Jakarta, FORTUNE - Menteri Keuangan Sri Mulyani Indrawati memproyeksikan perekonomian kuartal III-2024 akan tumbuh pada kisaran 5,06 persen. Angka tersebut sejalan dengan target pertumbuhan ekonomi yang dipatok pemerintah dalam APBN 2024, yakni sekitar 5,2 persen.
"Kita lihat untuk pertumbuhan ekonomi, APBN 2024 menggunakan asumsi 5,2 persen. Untuk semester I kita adalah di 5,08 persen, kuartal II di 5,05 persen. Kami memperkirakan kuartal III masih akan relatif stabil, sedikit di atas 5 persen. Menurut estimasi BKF di 5,06 persen. Jadi ini mungkin masih akan on track di sekitar angka tersebut," ujarnya dalam konferensi pers APBN KiTA, Senin (23/9).
Selain pertumbuhan ekonomi, Sri Mulyani juga melaporkan realisasi inflasi secara tahunan (year on year/yoy) masih berada pada 2,12 persen. Angka ini masih berada pada kisaran target APBN, yakni sebesar 2,8 persen.
"Jadi, masih sedikit di bawah asumsi APBN 2024. Ini cukup baik. Berarti kita mampu mengendalikan sesuai dengan asumsi," ujarnya.
Kemudian, nilai tukar rupiah terhadap dolar (US$) realisasinya mencapai Rp15.897 secara tahun kalender (year to date) dan Rp15.287 pada akhir periode (end of period/eop) atau Agustus 2024.
"Kalau kita lihat rata-rata satu tahun ini, apresiasi sudah 0,84 persen," katanya.
Kemudian, yield SBN 10 tahun Indonesia berada pada 6,81 persen ytd dan 6,53 persen eop. Angka tersebut juga masih pada kisaran target APBN yang sebesar 6,7 persen.
"Masih ada di sekitar atau dekat dengan asumsi 2024," ujarnya.
Untuk harga minyak mentah Indonesia (Indonesian crude price/ICP), dari asumsi APBN sebesar US$80 per barel, realisasinya mencapai US$81,02 per barel ytd.
"Nah, ini masih sangat dekat meskipun end of period di bawah US$80 per barel yaitu US$78,5 per barel," katanya.

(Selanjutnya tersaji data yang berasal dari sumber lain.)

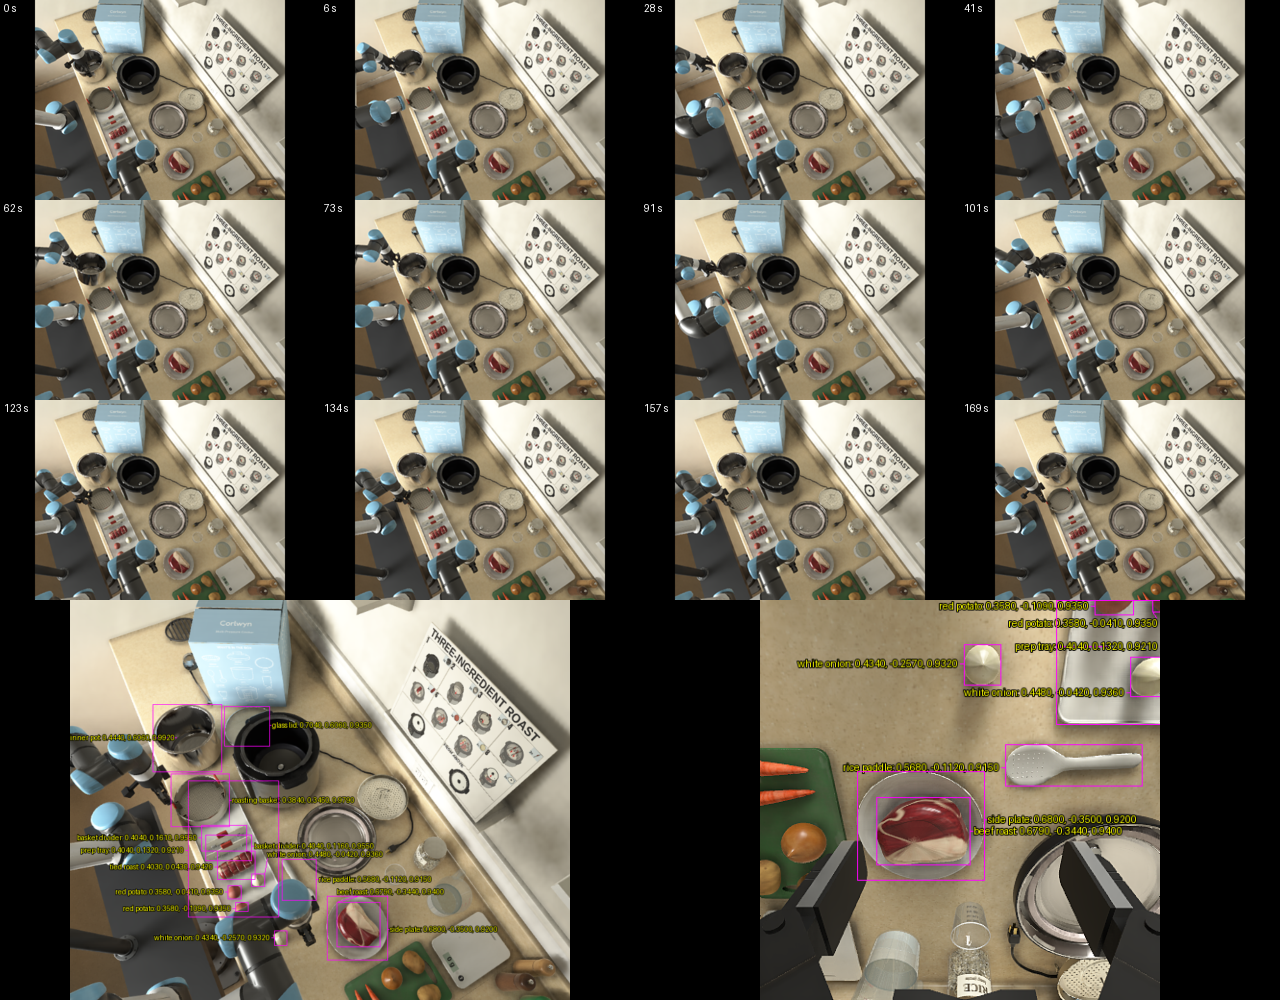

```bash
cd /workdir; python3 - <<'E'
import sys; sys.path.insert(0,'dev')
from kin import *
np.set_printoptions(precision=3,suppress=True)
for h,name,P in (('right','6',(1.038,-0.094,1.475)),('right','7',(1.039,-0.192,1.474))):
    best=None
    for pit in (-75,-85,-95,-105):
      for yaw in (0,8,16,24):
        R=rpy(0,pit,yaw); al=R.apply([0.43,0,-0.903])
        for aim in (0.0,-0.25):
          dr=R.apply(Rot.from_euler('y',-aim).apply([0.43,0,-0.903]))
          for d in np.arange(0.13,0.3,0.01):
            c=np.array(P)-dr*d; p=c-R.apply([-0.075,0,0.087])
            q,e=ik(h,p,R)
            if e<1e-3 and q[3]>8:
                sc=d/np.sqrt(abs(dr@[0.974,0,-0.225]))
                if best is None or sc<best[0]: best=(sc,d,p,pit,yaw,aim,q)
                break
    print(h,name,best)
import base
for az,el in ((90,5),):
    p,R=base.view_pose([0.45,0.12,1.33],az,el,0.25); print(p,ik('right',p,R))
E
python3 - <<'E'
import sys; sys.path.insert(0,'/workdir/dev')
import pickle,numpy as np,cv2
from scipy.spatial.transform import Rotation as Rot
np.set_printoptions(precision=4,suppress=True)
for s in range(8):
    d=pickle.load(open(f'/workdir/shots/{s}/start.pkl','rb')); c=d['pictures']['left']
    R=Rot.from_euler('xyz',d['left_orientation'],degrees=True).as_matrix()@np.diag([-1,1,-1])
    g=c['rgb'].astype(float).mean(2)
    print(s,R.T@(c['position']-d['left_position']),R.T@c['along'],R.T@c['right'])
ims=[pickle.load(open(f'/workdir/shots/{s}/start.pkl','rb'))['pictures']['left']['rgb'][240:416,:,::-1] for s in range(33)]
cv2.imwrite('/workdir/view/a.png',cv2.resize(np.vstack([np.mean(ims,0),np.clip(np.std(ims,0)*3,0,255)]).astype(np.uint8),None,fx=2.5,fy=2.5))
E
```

Sedangkan untuk lifting minyak, dari target 635.000 barel per hari, realisasinya mencapai 569.000 barel per hari.
"Realisasinya jauh di bawah asumsi APBN, demikian juga dengan lifting gas yang realisasinya 969,1 juta barel per hari sedangkan asumsi APBN 1,033 juta barel per hari. Ini yang menyebabkan PNBP migas kita mengalami kontraksi tinggi. Karena lifting minyak dan gas jauh di bawah yang diasumsikan sementara harga minyaknya cenderung melemah di bawah asumsi," ujarnya.